I was struck by a letter in the latest edition of the Prayer Book Society magazine which decried the idea that Anglicanism could be associated with “compromise” and that the latter could be a good thing. The erudite writer quoted Lady Thatcher and Lord Edward Cecil. I understand that point of view. They both seem to have thought of compromise as giving up what you believed and persuading others to do the same so you ended up with the lowest common denominator – something C451 brought up in his moving post on the Reformation Martyrs yesterday. But that Thatcher/Cecil view is itself a caricature; it also ignores the history of the Church of England.
With the aid of a long reading list from C451 (for which many thanks!) I have been occupying my enforced leisure time by catching up on the history of my own church. Being of an Anglo-Catholic persuasion and a fangirl of the Oxford Movement, I had taken on board its view that the Church of England was the reformed Catholic Church in these islands. That’s still what I see, but I can also see there was another side to it, and that there was a strong reformed element which wanted to be almost Calvinist. That did not happen, though it might have done, and it is unwise and inaccurate to ignore the strong Protestant element in the Church.
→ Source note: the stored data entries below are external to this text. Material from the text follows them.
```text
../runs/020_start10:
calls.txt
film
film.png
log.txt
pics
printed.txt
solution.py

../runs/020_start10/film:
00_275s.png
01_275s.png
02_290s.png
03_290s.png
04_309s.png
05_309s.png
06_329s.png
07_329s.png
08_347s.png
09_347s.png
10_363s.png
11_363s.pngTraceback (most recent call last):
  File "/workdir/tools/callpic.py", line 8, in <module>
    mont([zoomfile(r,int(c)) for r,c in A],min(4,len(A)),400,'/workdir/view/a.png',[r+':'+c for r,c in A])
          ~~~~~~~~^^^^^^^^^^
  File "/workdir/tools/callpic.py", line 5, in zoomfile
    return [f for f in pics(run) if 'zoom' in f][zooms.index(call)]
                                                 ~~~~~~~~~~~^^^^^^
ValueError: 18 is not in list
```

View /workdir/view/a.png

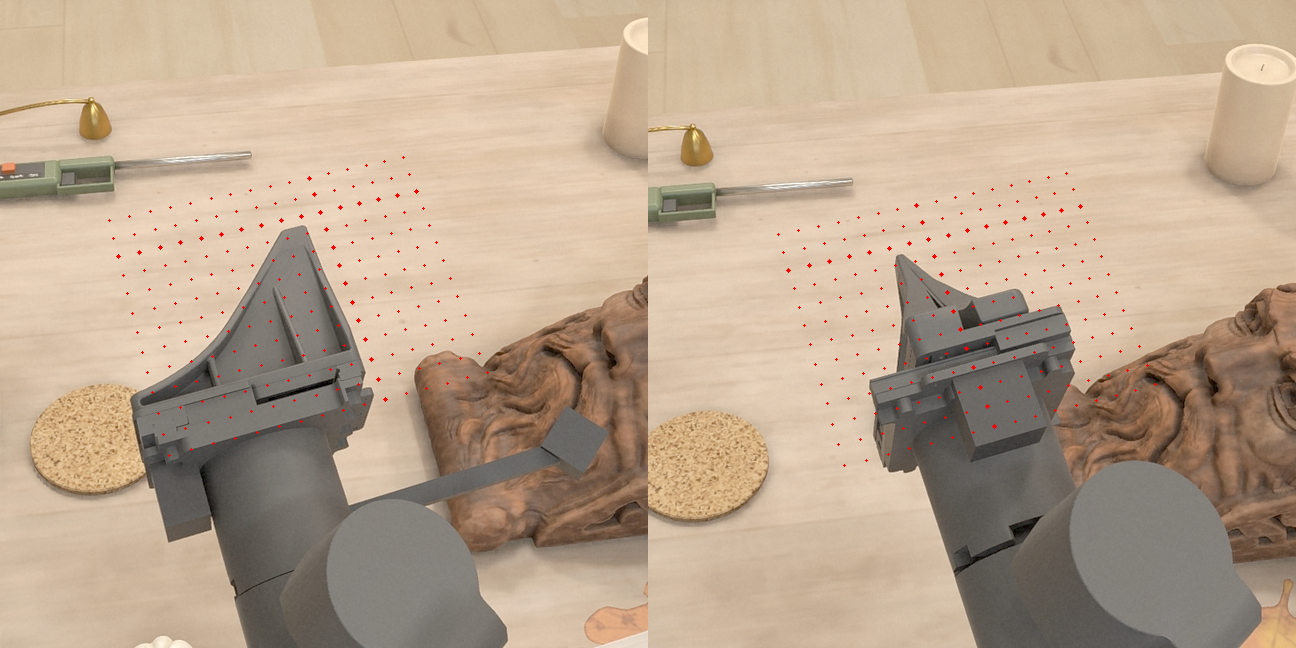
How then, you might wonder, did the Catholic and Protestant elements come to coexist. I am not an historian, though I wish C451 would attempt the task for us, but in large measure it was to do with being an Established Church. That great woman, Elizabeth I, loved elements of the old Catholic school, especially the liturgy and music. She also, with good reason, feared the misogynistic and republican elements in the the sort of Protestantism favoured north of the border by that ghastly man John Knox. She feared also the effects of religious strife, seeing elsewhere how it divided kingdoms and made them weaker. Being by far the most intelligent person ever to have sat on the English throne, she used her royal authority to ensure that reasonable men and women of faith could find a home in the Church. She declined to make windows into men’s souls.
That did not mean that at times of peril such as the Aramda, she would not take action against those whose religious allegiance threatened her throne, but it did mean she was willing to have a Prayer Book which many of the more Protestant wing thought Popish, whist accommodating herself to the absence of incense and Marian veneration in a way the more Catholic wing found not to its taste. This is something of a simplification, but it’s how I read it. It all came a bit unstuck under the Stuarts who (with the exception of Charles II) could never see a compromise which might have allowed them to keep their throne without chucking it, and their throne, aside, but after 1662, settled down.
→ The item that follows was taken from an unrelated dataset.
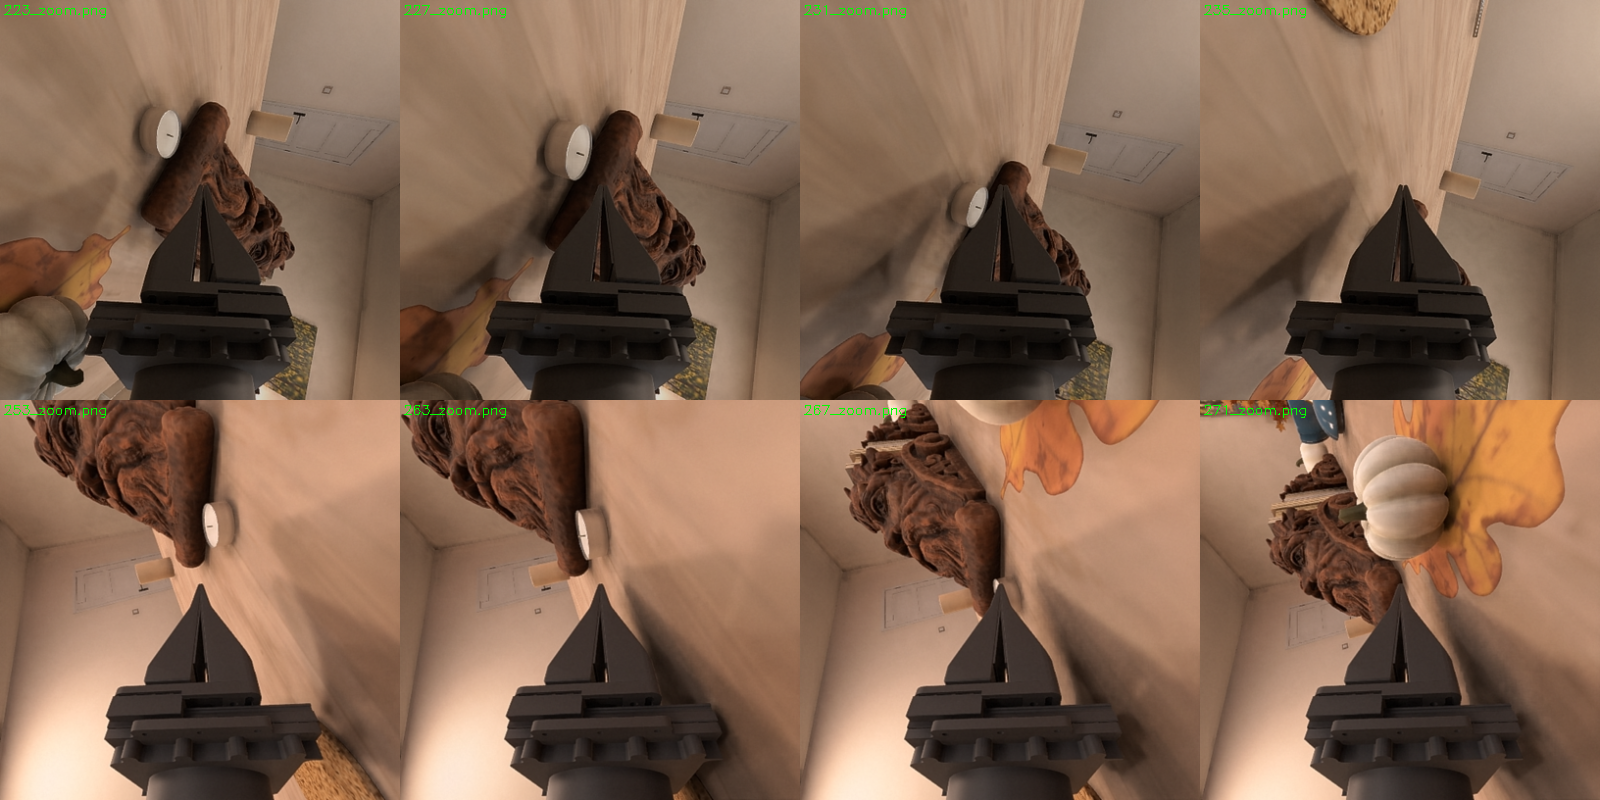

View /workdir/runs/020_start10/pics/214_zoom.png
Compromise? Yes, I think so, and I don’t think it’s a bad thing or a sign you lack principles to acknowledge that others can hold different ones and then try to find, in Christian charity, whether there is a common way forward. I recommend it, not least to those friends and former bloggers here who scream into the void their vitriol at their own Pope. The Anglican way can seem. I know, not least to men of bold spirit, a little “wet”. As an avowed “wet” woman, I am fine with it. We stand on foundations laid by the first five centuries and on reason and scripture. We have come a long way, and there’s a long way yet to go until His kingdom comes !
On this side of the Pond, we often laugh that our beloved 1928 Book of Common Prayer is a little schyzophrenic – some of the Rubrics speak of a ‘priest’ doing certain things, while in others, the Rubrics speak of a ‘minister’.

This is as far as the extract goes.